Retailers end up with a more demanding green store to rollout and this will put pressure on the property owners to provide a base building to match these aspirations.

“In the past 18 months we’ve worked with a series of organisations to get them into a position to do this and it’s falling into place,” King says.

The recent announcement that Kathmandu had signed up for a partnership with the GBCA was the hint. Next will be the serious wind-change.

“We’re now in a position where most of [the retailers] have a standard design and they know where they sit in relation to Green Star and are in a position to roll them out,” King said.

“We’ve been working in the retail property owner space but only with certain entities.

“For years we’ve had retailers coming to us and ask, ‘what can we do with Green Star?’ and until two years ago, we were not in a position to work with them.

“It’s taken these organisations a good 18 months.

“Now, we’re bringing the stars into alignment.

So who could these organisations be?

King is tight-lipped but playful; she doesn’t mind at all giving away a few hints.

“It could be a supermarket, banks… maybe we like all four banks, and a department store.”

Whichever department store, whichever supermarket chain, it will be sure to stir some competitive angst in the other, as witnessed in the recent price wars and the start of organic, cage free and sustainable produce starting to hit the supermarket shelves.

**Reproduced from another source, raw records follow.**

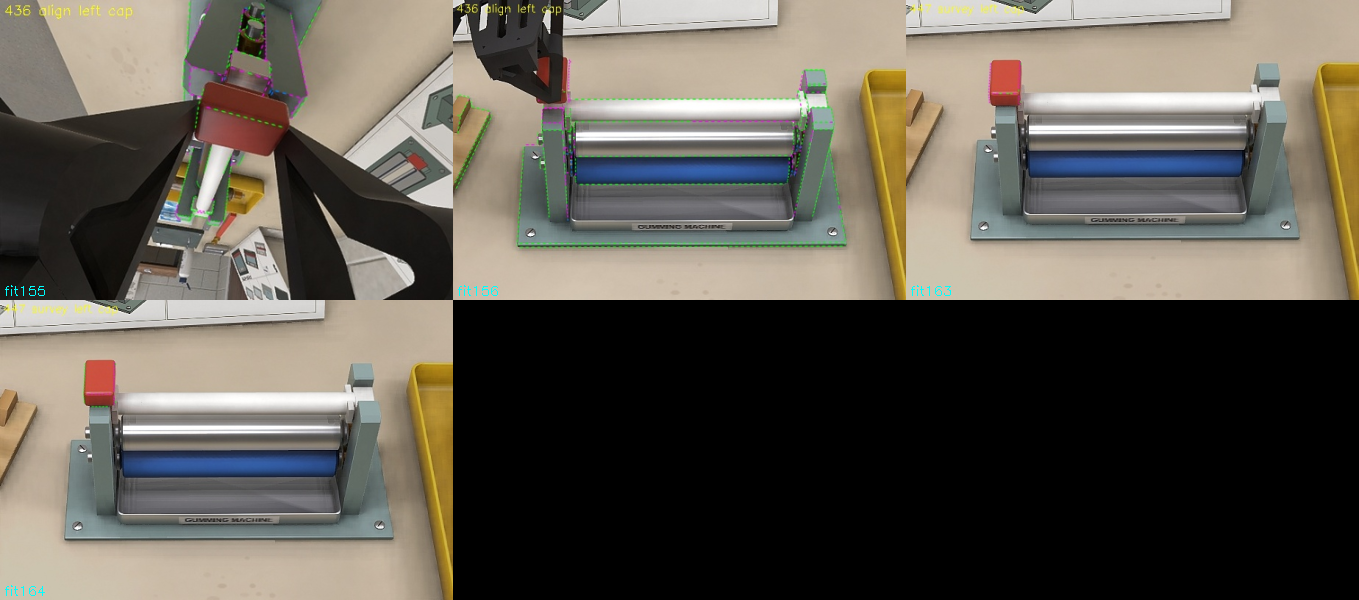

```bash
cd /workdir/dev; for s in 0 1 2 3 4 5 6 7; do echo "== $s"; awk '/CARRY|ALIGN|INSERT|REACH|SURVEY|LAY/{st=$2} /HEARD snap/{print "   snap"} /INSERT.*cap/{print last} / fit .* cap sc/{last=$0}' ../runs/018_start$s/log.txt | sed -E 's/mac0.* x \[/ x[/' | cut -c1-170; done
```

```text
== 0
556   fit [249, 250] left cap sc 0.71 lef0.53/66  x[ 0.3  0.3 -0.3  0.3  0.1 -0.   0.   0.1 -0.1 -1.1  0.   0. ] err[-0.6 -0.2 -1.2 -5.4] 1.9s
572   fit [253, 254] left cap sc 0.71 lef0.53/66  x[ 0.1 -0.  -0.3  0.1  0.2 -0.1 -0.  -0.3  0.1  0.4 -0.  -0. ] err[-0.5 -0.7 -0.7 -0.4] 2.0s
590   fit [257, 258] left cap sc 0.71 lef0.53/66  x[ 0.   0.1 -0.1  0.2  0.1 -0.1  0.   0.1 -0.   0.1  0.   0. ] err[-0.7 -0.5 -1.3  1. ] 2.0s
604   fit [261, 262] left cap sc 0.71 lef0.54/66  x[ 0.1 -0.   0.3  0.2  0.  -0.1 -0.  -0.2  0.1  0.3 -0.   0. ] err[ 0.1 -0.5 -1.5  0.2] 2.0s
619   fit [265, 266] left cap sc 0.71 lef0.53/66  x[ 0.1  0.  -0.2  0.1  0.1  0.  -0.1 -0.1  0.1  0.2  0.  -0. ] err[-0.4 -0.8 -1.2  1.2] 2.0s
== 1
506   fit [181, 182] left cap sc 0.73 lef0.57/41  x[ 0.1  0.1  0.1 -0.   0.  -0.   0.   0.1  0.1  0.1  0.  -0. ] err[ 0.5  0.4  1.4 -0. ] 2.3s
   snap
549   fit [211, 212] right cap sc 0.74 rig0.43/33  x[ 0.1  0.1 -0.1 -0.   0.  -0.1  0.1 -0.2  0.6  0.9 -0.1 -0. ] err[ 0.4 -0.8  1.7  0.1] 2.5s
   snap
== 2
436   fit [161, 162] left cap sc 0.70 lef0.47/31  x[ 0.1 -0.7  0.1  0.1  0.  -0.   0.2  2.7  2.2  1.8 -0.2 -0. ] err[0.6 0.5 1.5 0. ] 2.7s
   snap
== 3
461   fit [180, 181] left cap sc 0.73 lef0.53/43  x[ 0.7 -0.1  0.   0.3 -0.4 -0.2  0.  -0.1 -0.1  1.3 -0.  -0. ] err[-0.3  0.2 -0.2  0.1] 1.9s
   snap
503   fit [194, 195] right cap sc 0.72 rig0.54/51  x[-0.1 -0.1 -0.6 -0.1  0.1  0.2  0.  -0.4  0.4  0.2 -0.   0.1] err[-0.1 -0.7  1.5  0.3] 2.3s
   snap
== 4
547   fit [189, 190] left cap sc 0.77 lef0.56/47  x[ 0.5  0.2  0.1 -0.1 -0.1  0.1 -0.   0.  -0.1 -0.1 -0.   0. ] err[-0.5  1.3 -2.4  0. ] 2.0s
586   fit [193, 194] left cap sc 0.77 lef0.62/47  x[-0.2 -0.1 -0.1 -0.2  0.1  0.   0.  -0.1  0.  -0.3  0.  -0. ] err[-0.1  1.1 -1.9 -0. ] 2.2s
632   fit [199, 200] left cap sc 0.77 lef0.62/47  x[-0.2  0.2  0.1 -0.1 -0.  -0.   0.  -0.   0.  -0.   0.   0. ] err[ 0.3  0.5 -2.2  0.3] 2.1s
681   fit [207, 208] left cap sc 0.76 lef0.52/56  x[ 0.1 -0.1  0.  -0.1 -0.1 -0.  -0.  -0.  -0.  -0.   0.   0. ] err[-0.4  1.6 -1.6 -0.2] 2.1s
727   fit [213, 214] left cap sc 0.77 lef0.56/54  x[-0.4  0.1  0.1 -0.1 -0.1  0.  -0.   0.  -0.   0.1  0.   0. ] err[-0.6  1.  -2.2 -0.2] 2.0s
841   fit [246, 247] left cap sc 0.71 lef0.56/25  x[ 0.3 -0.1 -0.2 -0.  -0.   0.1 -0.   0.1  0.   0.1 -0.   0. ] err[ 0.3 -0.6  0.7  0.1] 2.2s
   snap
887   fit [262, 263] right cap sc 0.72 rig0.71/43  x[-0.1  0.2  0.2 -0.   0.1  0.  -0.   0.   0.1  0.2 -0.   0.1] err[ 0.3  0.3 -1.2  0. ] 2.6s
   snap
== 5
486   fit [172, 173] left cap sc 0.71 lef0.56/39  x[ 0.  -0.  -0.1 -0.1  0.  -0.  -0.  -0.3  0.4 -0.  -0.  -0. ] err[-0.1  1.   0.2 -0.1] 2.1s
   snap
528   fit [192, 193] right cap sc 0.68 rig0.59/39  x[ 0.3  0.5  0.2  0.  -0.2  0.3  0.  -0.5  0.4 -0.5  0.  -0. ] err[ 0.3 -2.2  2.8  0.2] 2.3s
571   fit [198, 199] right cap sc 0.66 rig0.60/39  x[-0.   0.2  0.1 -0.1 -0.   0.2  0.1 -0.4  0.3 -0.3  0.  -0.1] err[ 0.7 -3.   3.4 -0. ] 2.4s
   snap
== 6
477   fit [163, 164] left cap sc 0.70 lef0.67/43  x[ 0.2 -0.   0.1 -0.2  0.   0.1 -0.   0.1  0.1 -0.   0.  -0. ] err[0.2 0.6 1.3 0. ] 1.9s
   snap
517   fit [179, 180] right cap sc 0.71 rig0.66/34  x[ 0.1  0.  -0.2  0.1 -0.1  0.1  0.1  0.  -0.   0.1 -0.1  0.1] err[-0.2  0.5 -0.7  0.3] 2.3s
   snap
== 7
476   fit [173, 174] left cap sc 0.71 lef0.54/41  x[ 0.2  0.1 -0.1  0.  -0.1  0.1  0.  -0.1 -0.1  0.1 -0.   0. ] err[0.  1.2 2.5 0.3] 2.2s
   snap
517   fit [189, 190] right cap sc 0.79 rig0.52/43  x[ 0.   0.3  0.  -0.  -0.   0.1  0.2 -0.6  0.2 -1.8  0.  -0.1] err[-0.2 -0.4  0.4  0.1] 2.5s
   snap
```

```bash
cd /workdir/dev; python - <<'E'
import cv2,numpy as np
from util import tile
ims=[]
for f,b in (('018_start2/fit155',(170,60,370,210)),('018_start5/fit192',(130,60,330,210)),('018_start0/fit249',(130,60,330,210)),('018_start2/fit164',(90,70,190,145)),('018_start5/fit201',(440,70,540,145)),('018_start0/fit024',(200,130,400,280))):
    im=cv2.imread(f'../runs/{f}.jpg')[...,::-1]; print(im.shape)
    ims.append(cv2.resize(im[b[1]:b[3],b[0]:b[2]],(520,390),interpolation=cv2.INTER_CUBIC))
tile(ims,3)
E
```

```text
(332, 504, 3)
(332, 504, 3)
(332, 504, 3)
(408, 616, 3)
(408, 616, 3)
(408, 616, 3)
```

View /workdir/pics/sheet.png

With the banks, it’s worth keeping in mind that these can roll out 200 new premises in a year, King says. There’s also NAB’s program to combine some of its retail premises with disaggregated office hubs for their staff so they don’t have to crowd into congested city centres every day and can work near home.

But to win the consumer game you need to understand the consumer mind. So the GBCA’s work with Republic of Everyone will be critical. [It’s worth downloading the group’s booklet on hero brands and how to create them, to get a gist of how these marketing gurus think].

King is one happy person right now: “We’re in the apartment space, the community space and now we’re in the retail space. We understand business-to-business and now we need to understand business to consumer.

“It’s a bit earlier than we wanted to talk about it but I think retail is waiting to blossom.”